There are no liberties on the battlefield.
Where is the battlefield?
The battlefield is everywhere, including the entire world, without any exceptions.
Logically, if there are no liberties on the battlefield, and the battlefield is everywhere “without any exceptions,” then there are no liberties. Yet, obviously, we still enjoy some liberties in any normal, political sense of the term. As my initial criticisms of the post were meant to emphasize, the author is clearly availing himself of his liberty to claim that there are no liberties, for example. He enjoys the freedom to claim just about anything he wishes, and we retain the freedom to write 200+ comments on his claim and on all manner of sub- and counter-claims and irrelevancies. Kuznicki’s trivializing sarcasm notwithstanding – “because they haven’t gotten around to killing political dissenters on the Internetz, it’s all good?” – this freedom is not trivial: It is central to any claim by a liberal democracy that, whatever its imperfections, it remains a relatively decent regime, with the potential to correct its injustices or to develop and consider alternatives to its own possibly self-disfiguring or -perverting or -endangering or increasingly obsolete ways.
So apparently there are in fact some liberties on this universal battlefield. It may be, contrary to Kuznicki’s logic, that there are always some liberties, even on the classic battlefield. “Die Gedanken sind frei.” Yet no one wants to be left a refuge only in completely abstract freedoms. The real question is what kind of battlefield is it, this battlefield that is everywhere? It turns out that the battlefield that is everywhere is a very different kind of battlefield from, say, Omaha Beach, or Kursk, or Verdun, or Jena, or Thermopylae. It is a battlefield that extends even beyond the terminological innovation in the 1990s that proposed the term “battlespace” as an improvement on “battlefield.” In being broadened to encompass the entire world, the universal battlefield is also stretched to an extreme thinness or insubstantiality relative to the inherent contradiction, or possible dialectical relationship, between war and liberty, similar to and critically overlapping the opposition state of nature vs. political state.
This new universal battlefield is defined by its maddening, uniquely dangerous lack of definition and of even the barest geographical or temporal fixity. We apply the term “low level” or perhaps “4th Generation warfare” to it, the latter a coinage of Martin van Creveld’s, anticipated in writings on the development of the international law of war and the “Theory of the Partisan” by Carl Schmitt.
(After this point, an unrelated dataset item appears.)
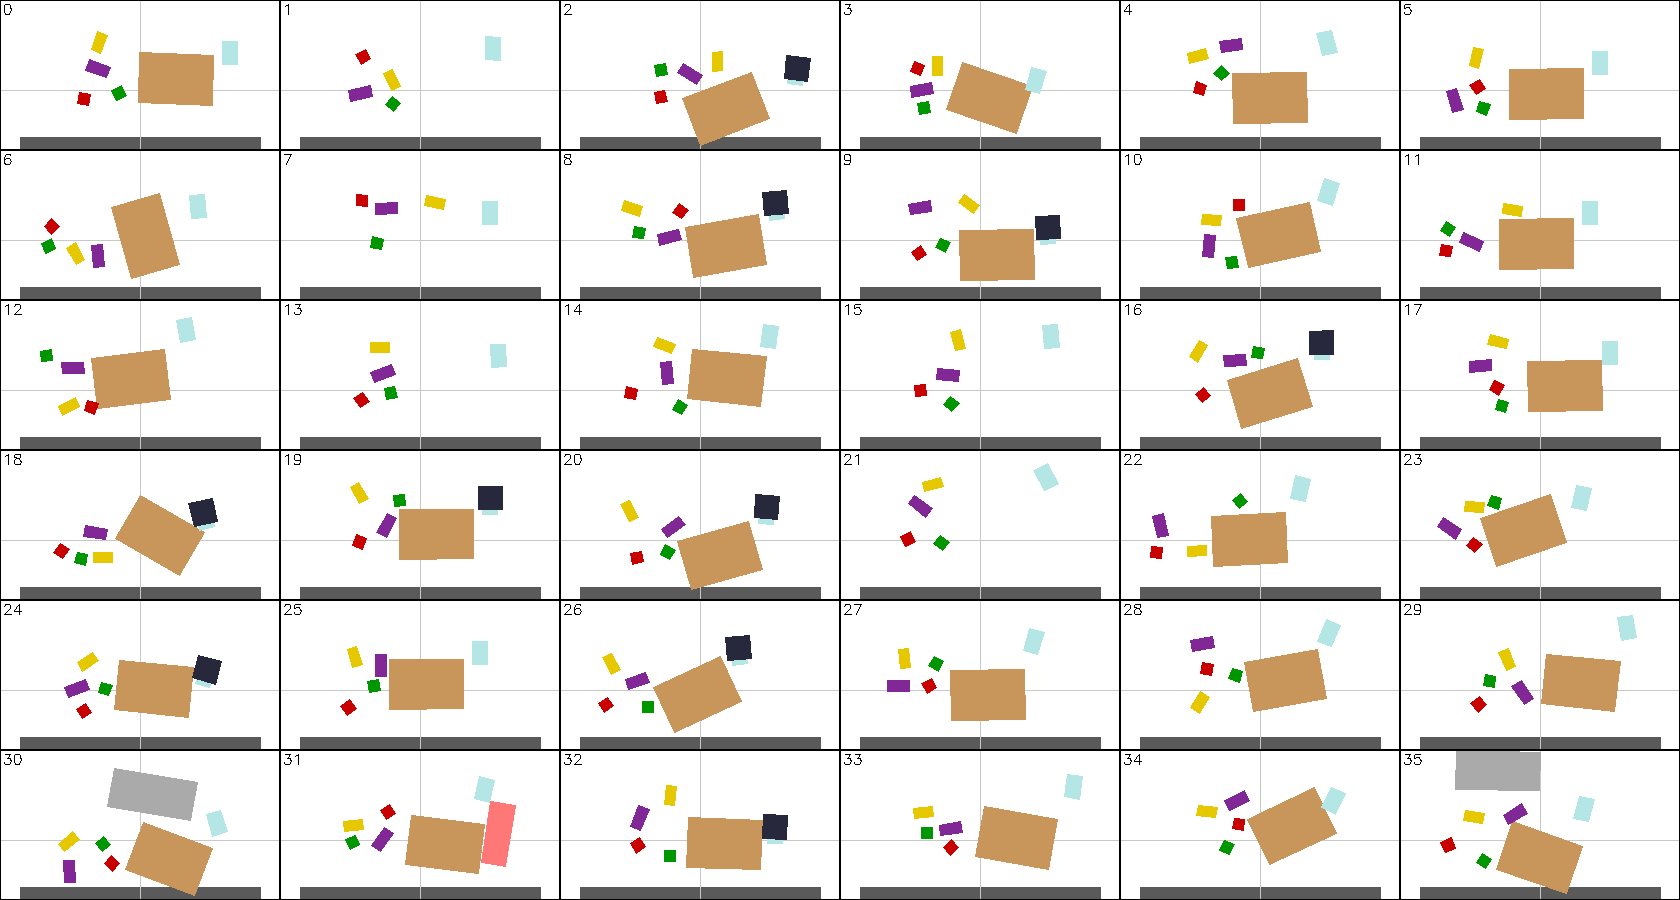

Compared to the previous generations of warfare, what we might call “War 1.0 – 3.0,” War 4.0 may seem only just barely to exist as “war” at all: A universal battlefield under War 3.0 would entail a global holocaust, with the freedoms only of the Concentration Camp for those not directly involved. ((Much of popular literature and art is devoted to depicting such a turn of events, and possibly serves to re-acclimate us to the merely uncomfortable rather than utterly “post-apocalyptic” terms of contemporary everyday life at least for the majority of citizens on the right side of liberal-democratic hegemony.)) As an ongoing re-definition of war or of the reigning “war convention,” War 4.0 is frequently quite sincerely rejected by serious observers as “really” war at all. It seems almost to suggest the end of warfare or the decay of warfare, war as a radioactive element past its half-life point. The actions or climaxes of this new war or pseudo-war, even and specifically when they employ the latest bleeding-edge technological advances, seem to resemble the minor, non-determinative skirmishes, demonstrations, and sideshows of the great confrontations typical especially of 19th-20th Century mass warfare, which at its peaks involved millions of soldiers in campaigns of transcontinental scale. As is typical under such a simultaneously historical and conceptual, fully “concrete” major development, the new, unheard-of phenomena seem constantly to “cross the borders” and in the process to destabilize them – the borders of nation-states, the borders between mere criminality and war-making, the very borders between history and concept. The effect is to make a self-recursive hash of a conventional understanding of conventional understandings, and requires anyone seeking a truly up-to-date perspective to reach back all the way to medieval and ancient discussions that often seem to have pre-exhausted the stuff of 200+ comment discussion threads on yesterday-afternoon’s popular blog-post (with the occasional mythic or religious allusion in place of the movie references).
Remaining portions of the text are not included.